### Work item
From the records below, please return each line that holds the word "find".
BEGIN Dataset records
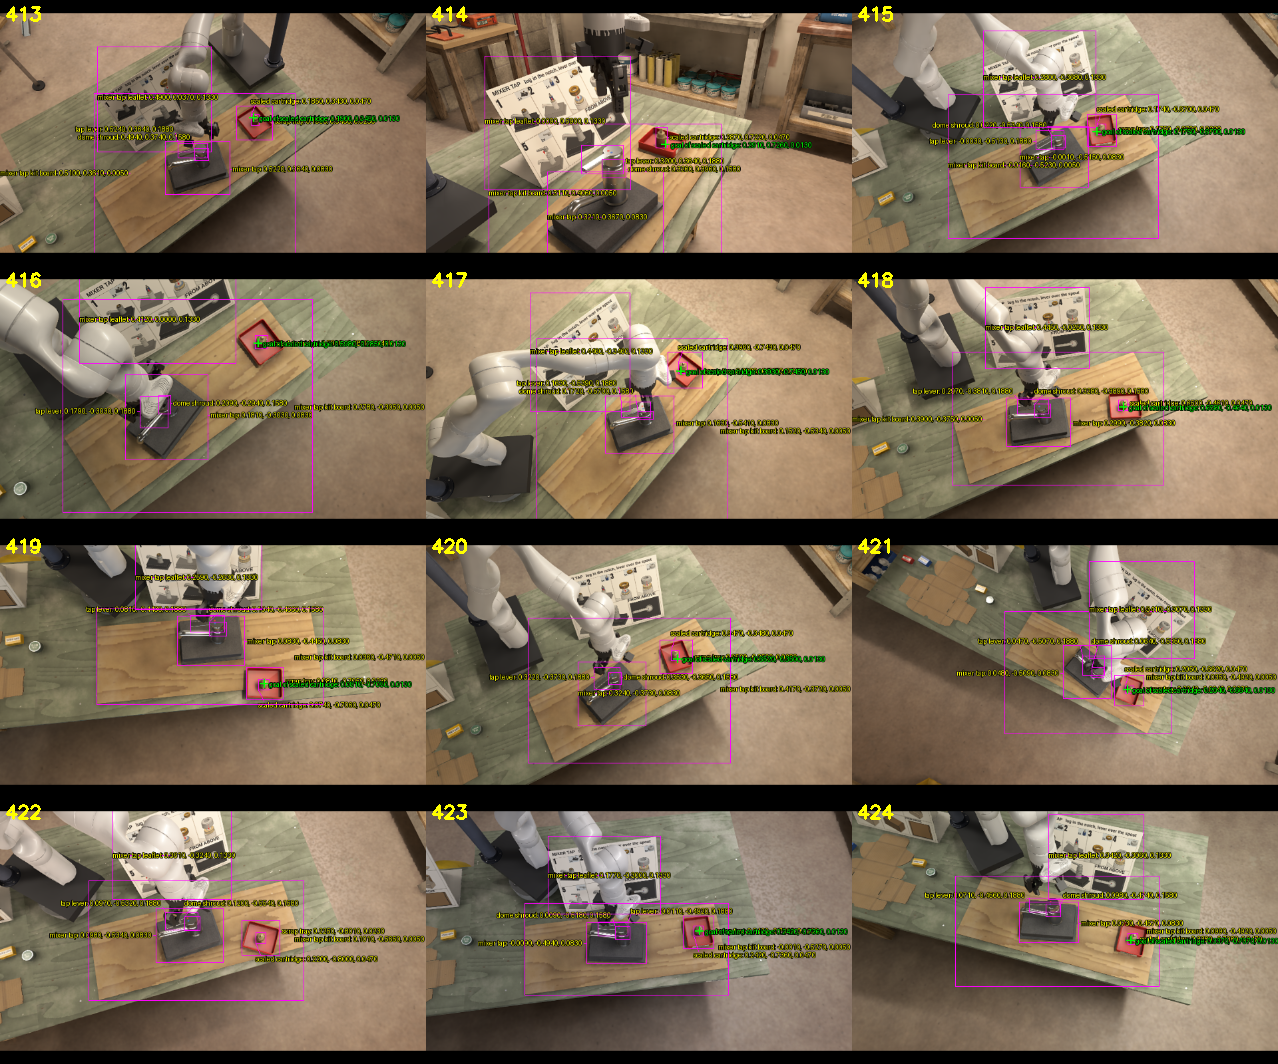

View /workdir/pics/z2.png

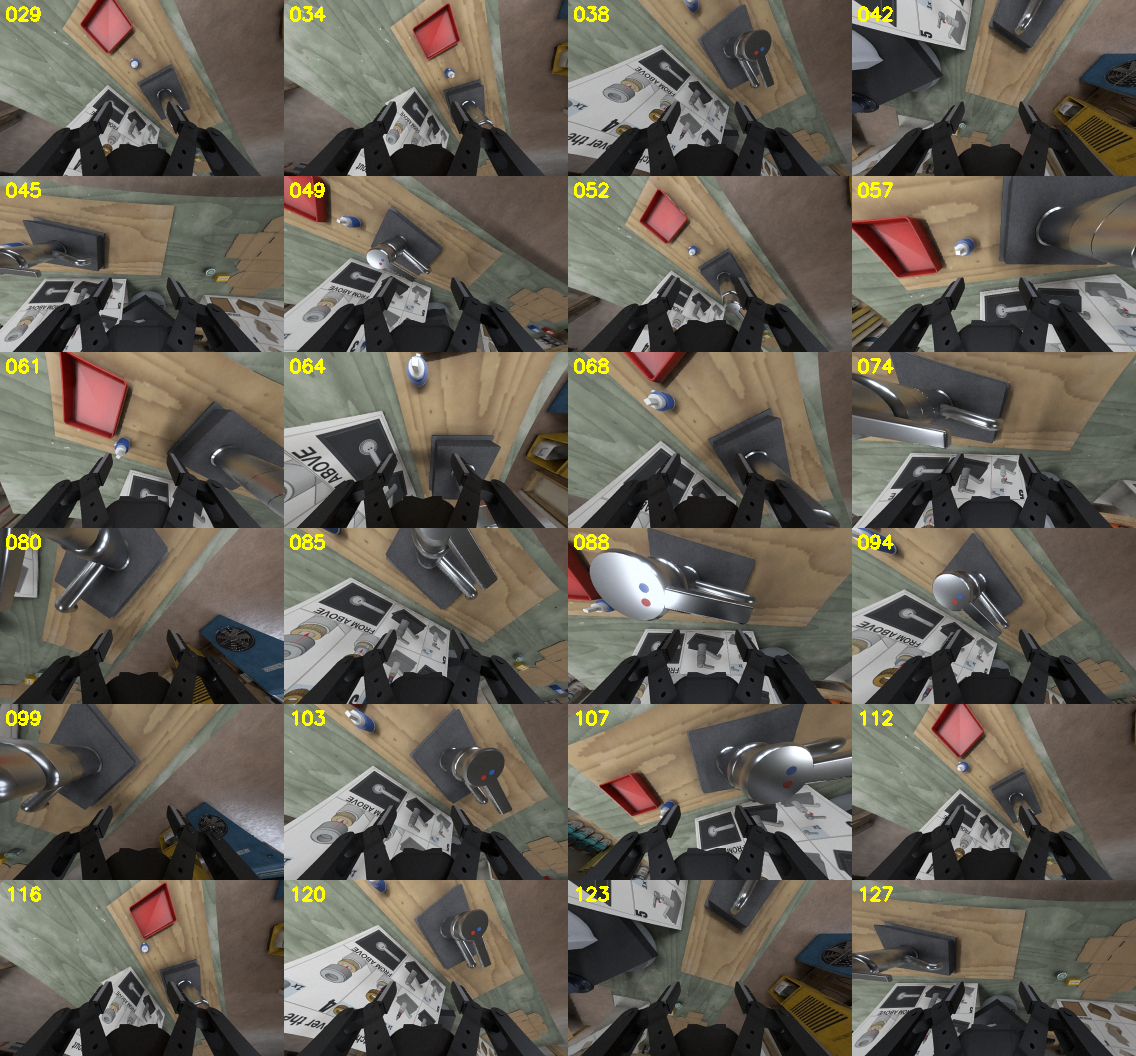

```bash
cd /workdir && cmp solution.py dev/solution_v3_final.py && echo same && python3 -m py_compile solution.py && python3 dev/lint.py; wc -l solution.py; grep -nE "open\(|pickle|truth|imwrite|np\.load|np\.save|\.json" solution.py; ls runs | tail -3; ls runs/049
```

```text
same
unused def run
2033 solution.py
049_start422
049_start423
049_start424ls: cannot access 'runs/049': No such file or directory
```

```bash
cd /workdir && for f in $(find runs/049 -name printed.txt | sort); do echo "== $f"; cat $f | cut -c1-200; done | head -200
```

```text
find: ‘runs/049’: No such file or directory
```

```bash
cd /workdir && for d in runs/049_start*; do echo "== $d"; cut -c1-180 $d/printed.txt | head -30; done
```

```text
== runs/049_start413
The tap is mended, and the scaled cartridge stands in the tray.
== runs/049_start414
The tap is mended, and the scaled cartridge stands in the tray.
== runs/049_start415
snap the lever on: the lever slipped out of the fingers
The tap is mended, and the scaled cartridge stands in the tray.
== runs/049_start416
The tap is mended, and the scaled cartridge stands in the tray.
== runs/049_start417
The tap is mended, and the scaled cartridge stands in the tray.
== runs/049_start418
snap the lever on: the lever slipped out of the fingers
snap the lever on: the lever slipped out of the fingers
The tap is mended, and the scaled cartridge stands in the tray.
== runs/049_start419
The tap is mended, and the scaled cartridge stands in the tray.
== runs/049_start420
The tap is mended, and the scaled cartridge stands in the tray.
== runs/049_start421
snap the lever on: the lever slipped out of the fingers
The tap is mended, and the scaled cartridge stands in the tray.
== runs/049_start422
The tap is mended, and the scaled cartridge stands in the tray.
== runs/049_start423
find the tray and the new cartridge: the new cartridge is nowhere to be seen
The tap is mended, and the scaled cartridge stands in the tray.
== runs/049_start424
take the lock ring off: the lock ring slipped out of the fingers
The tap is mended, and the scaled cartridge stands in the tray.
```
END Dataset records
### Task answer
cd /workdir && for f in $(find runs/049 -name printed.txt | sort); do echo "== $f"; cat $f | cut -c1-200; done | head -200
find: ‘runs/049’: No such file or directory
find the tray and the new cartridge: the new cartridge is nowhere to be seen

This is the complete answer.